La riconosciamo subito. E altrettanto velocemente la rifiutiamo: “Quella faccia da stronzo!!!”… Ma che cosa significa in realtà questa espressione? E perché ci dà tanto fastidio? Rispondere non è facile: quel tipo di faccia – una specie di broncio, una faccia da schiaffi – sappiamo individuarla, ma non descriverla a parole. Anche perché, come raccontavo in questo post, “stronzo” è una parola polisemica, cioè con molti significati, su cui di solito non ci fermiamo a riflettere.
E la questione è complicata da un altro fatto: la faccia da stronzo non coincide necessariamente con la stronzaggine: uno stronzo ha sempre, inevitabilmente, una faccia da stronzo; ma non vale il contrario: non tutte le facce da stronzi appartengono a stronzi. Si può avere quell’espressione perché si è momentaneamente imbronciati, assorti, sovrappensiero, di malumore.
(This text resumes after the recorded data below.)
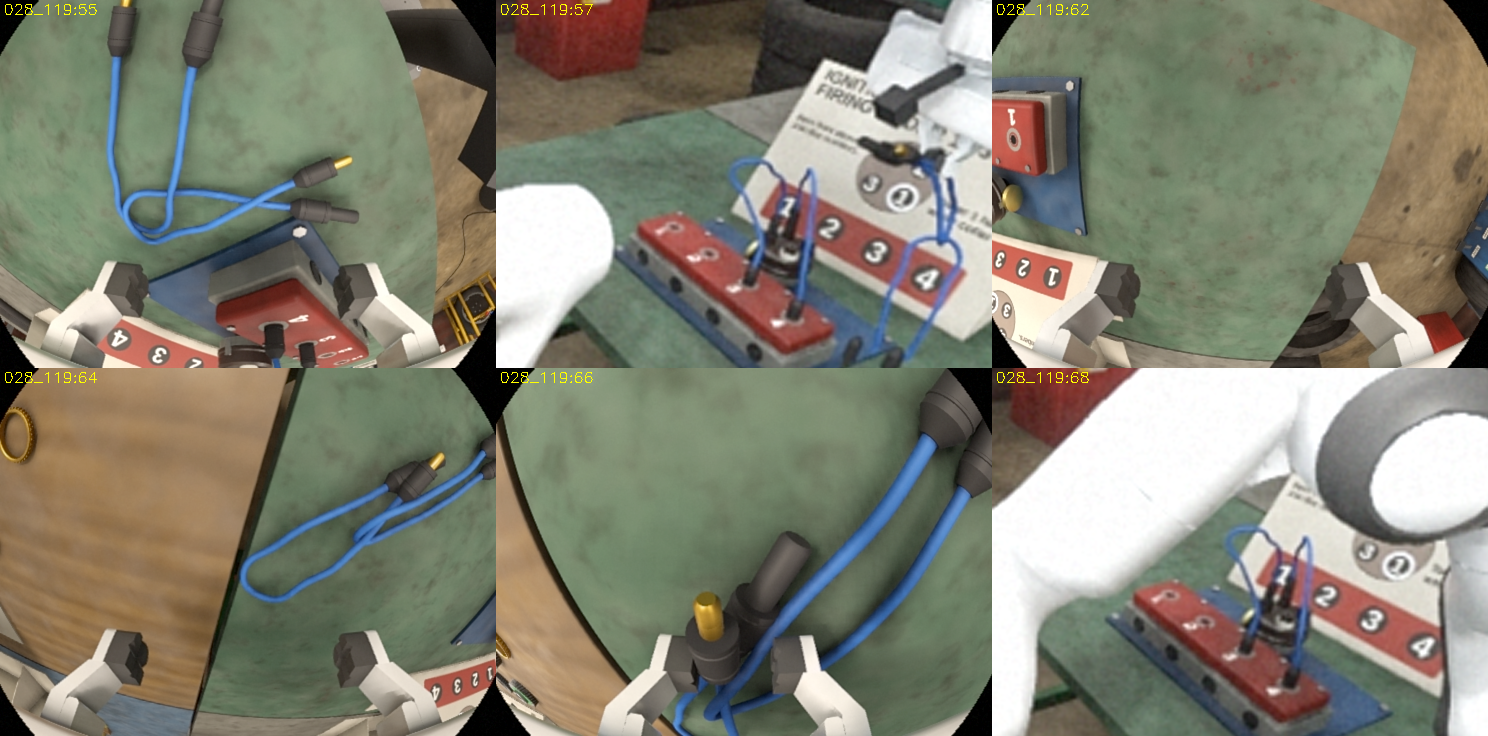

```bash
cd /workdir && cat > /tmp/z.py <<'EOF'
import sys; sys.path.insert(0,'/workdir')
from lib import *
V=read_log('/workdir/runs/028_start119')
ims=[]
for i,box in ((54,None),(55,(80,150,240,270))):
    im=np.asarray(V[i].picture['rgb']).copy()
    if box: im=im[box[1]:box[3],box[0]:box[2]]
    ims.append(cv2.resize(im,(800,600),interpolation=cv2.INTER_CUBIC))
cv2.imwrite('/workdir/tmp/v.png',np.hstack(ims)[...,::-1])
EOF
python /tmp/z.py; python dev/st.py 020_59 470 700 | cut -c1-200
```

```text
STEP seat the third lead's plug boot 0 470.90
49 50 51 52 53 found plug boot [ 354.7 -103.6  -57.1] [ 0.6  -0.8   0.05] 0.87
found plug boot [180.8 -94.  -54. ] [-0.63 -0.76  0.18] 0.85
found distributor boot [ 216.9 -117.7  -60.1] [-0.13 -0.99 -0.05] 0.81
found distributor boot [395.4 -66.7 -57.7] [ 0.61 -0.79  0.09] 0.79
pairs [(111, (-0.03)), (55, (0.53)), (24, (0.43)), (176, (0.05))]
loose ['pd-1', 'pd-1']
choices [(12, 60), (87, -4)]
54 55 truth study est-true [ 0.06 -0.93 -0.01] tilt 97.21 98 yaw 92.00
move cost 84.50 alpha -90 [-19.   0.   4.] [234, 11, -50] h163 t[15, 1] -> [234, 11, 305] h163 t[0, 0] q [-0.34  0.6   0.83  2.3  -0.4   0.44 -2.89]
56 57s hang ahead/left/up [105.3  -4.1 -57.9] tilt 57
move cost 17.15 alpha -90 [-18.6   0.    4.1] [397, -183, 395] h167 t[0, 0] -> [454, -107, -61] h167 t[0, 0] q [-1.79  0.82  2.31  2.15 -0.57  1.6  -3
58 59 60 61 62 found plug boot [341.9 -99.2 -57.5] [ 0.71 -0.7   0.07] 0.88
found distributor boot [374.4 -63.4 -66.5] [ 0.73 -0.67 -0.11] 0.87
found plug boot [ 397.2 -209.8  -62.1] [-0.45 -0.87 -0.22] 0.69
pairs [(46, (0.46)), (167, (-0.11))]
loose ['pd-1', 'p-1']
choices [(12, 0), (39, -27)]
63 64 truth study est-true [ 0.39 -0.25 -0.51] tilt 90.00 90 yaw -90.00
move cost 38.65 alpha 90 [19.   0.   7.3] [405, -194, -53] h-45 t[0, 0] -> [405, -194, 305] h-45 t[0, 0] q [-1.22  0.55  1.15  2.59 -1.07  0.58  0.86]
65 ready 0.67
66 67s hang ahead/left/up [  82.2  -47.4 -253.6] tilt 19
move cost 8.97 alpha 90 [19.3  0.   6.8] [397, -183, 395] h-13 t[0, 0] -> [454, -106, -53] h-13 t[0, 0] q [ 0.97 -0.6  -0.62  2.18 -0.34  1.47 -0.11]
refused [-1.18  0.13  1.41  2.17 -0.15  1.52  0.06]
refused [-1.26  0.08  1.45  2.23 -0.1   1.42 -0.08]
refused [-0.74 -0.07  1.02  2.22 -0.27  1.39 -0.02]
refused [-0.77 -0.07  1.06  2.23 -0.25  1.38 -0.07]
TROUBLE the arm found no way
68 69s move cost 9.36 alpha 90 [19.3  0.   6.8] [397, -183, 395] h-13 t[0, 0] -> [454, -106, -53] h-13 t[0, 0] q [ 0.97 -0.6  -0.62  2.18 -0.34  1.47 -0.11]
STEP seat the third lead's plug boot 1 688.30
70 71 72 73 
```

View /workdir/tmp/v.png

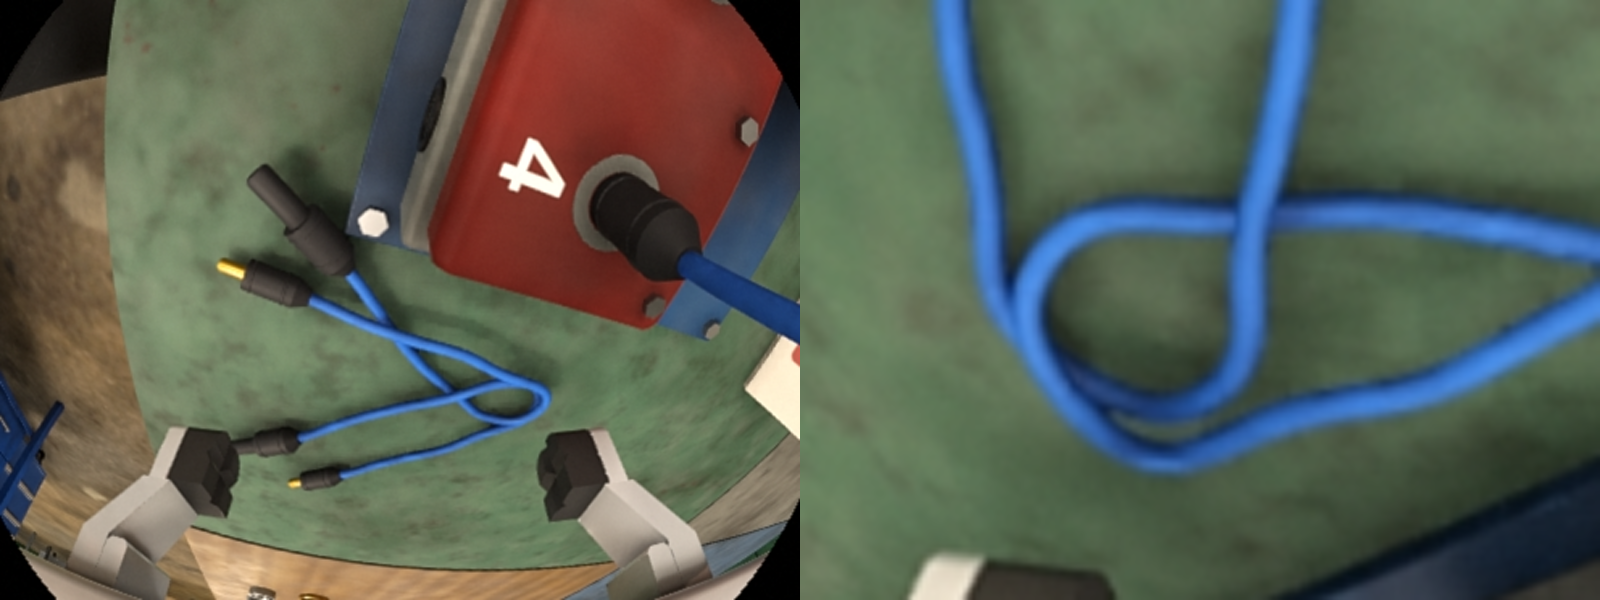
O semplicemente perché si ha un viso indecifrabile o sgradevole, che viene frainteso in modo negativo: “Quel tipo deve essere incazzoso“.

Oggi, però, c’è un metodo oggettivo per definire, senza ombra di dubbio, che cosa sia una “faccia da stronzo”: merito dell’informatica applicata allo studio delle espressioni facciali. Jason Rogers e Abbe Macbeth, ricercatori della Noldus (una società olandese specializzata in software per lo studio dei comportamenti) hanno esaminato decine di “facce da stronzi”, che in inglese si rendono con l’espressione “resting bitch face”, faccia da cagna a riposo.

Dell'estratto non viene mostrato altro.